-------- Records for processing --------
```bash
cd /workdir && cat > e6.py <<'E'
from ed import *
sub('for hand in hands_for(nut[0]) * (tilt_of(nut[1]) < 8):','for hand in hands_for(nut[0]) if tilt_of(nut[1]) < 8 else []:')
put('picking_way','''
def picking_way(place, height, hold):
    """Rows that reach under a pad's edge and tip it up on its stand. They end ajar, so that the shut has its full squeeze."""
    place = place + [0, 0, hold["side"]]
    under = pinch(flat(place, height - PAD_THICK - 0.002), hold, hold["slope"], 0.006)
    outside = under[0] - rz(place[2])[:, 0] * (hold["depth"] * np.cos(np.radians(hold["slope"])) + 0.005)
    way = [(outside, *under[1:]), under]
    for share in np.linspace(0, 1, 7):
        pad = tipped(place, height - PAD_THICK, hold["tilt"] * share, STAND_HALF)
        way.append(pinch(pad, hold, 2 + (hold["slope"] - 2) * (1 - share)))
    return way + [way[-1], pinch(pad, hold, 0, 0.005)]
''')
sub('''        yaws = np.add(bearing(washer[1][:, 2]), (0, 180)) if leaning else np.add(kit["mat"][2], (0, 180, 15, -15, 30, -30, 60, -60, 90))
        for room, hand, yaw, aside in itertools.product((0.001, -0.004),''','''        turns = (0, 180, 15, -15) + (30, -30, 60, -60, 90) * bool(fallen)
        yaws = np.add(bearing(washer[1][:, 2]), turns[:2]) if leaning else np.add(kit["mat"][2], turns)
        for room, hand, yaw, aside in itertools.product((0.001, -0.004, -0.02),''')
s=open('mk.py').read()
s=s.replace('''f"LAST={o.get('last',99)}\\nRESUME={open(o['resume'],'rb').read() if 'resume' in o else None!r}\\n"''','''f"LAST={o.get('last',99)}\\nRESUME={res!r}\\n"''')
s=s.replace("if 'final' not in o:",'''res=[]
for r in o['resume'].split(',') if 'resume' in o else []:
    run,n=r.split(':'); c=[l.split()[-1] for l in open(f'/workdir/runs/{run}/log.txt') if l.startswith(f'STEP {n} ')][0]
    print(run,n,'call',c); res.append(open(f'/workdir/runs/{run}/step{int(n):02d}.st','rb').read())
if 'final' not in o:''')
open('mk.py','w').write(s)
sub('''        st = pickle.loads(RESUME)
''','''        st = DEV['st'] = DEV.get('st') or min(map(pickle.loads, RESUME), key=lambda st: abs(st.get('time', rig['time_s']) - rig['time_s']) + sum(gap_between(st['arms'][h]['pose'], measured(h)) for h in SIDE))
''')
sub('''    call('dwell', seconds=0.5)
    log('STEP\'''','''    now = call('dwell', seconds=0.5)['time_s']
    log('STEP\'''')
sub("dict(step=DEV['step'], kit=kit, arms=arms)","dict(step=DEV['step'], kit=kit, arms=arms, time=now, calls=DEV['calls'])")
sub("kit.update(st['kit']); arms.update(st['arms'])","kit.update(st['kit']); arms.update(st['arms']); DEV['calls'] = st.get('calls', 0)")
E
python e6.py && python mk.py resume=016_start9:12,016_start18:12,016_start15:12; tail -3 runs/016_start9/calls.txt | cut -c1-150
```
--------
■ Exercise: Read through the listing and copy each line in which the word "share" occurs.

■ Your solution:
    for share in np.linspace(0, 1, 7):
        pad = tipped(place, height - PAD_THICK, hold["tilt"] * share, STAND_HALF)
        way.append(pinch(pad, hold, 2 + (hold["slope"] - 2) * (1 - share)))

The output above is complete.